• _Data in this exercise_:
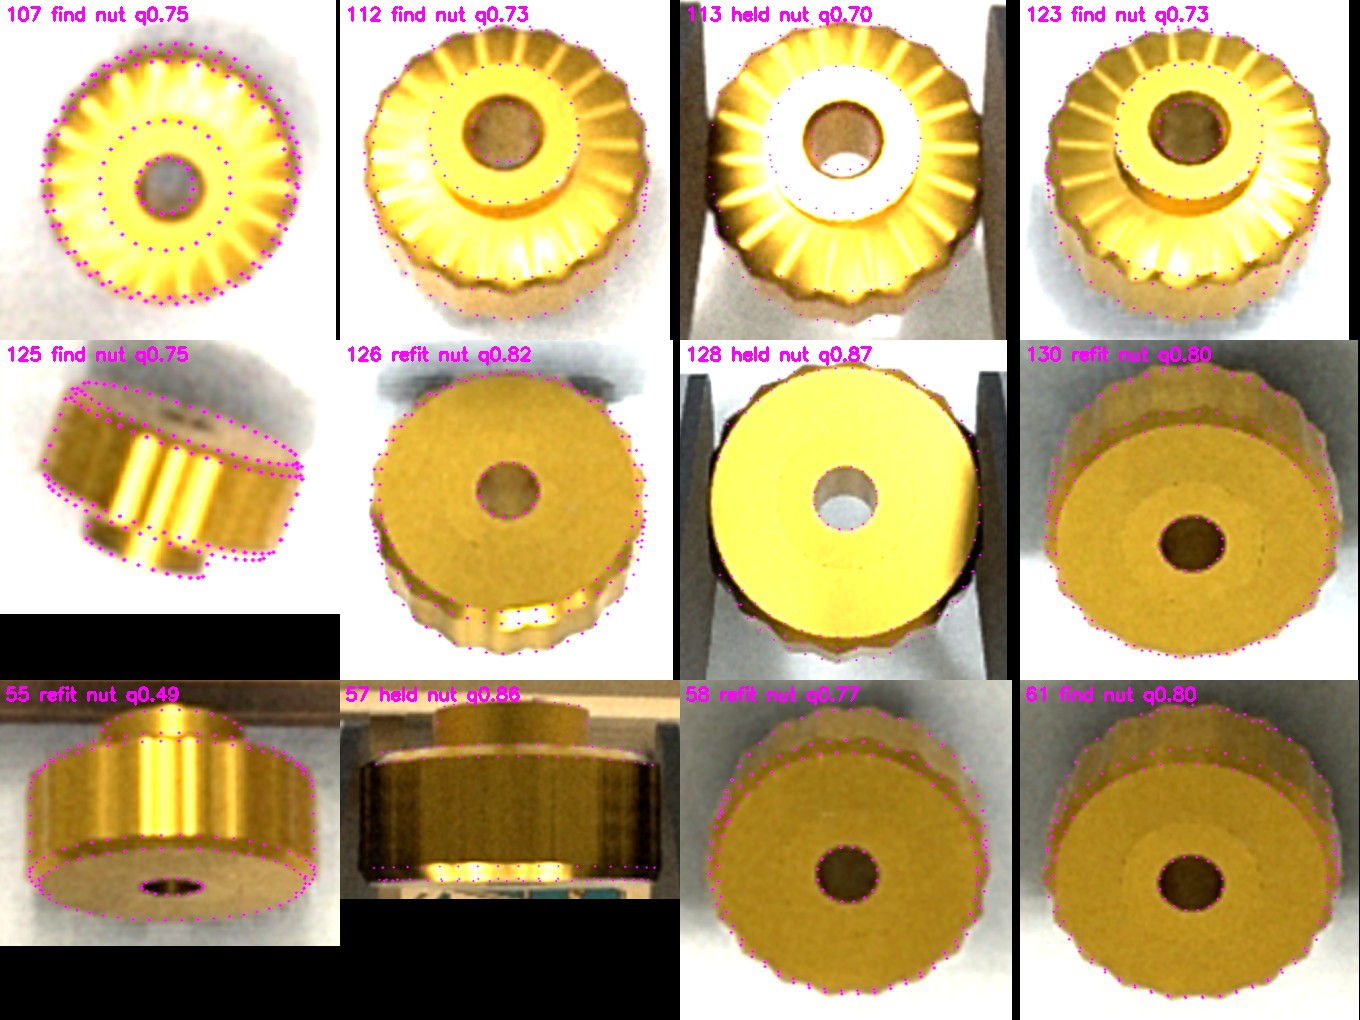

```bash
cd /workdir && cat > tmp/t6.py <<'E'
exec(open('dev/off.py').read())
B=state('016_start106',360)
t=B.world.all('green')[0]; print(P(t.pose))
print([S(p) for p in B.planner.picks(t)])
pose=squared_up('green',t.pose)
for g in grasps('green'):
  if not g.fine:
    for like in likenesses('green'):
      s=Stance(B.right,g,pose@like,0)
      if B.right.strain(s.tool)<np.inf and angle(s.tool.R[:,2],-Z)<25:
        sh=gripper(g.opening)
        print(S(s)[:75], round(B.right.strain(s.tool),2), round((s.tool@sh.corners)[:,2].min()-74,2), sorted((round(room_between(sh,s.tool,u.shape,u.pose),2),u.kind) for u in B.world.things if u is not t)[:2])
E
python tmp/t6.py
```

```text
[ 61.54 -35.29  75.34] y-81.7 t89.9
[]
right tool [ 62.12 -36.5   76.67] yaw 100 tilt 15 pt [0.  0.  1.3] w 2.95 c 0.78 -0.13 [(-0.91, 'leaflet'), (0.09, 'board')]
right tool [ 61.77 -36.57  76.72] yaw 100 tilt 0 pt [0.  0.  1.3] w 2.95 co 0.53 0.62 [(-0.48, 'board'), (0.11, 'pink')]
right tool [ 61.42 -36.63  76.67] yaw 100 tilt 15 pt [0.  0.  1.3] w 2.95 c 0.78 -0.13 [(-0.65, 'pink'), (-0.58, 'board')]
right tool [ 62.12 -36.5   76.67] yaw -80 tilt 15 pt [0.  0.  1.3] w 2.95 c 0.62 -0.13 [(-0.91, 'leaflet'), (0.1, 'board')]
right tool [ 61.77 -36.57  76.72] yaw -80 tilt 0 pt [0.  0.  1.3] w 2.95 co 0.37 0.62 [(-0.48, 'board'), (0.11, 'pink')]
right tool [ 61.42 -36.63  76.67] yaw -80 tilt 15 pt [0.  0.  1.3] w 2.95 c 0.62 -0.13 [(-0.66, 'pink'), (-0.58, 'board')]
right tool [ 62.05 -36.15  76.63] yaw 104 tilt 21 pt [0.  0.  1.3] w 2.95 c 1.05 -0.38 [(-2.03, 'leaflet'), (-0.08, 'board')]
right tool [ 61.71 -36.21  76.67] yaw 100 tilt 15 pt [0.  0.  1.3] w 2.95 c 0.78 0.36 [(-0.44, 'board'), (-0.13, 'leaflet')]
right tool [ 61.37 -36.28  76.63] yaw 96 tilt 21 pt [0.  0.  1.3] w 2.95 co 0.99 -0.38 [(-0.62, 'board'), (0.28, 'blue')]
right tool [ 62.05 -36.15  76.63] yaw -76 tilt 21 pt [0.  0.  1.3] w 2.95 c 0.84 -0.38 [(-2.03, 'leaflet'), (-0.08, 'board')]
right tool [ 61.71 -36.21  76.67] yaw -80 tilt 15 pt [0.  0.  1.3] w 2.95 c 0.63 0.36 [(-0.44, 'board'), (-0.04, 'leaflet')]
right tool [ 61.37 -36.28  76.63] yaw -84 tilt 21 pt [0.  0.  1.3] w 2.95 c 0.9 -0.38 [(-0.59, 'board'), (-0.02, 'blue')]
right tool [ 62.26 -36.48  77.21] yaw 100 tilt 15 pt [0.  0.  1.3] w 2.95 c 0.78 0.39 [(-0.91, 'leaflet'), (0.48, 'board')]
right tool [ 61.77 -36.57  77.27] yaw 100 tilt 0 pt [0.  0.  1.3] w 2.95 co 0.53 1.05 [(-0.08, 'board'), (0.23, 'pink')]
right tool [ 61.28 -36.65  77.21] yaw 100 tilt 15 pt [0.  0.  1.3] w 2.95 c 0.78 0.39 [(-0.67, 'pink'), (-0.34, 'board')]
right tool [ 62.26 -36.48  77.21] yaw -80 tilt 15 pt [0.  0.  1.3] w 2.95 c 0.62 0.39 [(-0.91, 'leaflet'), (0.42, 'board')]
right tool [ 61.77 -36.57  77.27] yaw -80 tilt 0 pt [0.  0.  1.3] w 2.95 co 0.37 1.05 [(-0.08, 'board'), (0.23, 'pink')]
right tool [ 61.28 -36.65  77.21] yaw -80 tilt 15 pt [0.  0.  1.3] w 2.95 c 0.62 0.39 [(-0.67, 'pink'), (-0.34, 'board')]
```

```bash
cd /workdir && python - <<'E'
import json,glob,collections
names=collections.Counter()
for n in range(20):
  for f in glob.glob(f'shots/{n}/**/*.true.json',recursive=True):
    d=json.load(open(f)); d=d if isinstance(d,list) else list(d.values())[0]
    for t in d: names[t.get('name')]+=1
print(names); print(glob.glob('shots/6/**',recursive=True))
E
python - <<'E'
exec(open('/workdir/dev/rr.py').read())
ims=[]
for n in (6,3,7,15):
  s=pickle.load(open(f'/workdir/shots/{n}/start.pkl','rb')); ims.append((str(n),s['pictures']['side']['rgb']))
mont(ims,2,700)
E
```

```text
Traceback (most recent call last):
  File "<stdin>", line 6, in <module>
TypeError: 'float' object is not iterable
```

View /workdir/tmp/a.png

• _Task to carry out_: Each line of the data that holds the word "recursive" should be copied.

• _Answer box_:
  for f in glob.glob(f'shots/{n}/**/*.true.json',recursive=True):
print(names); print(glob.glob('shots/6/**',recursive=True))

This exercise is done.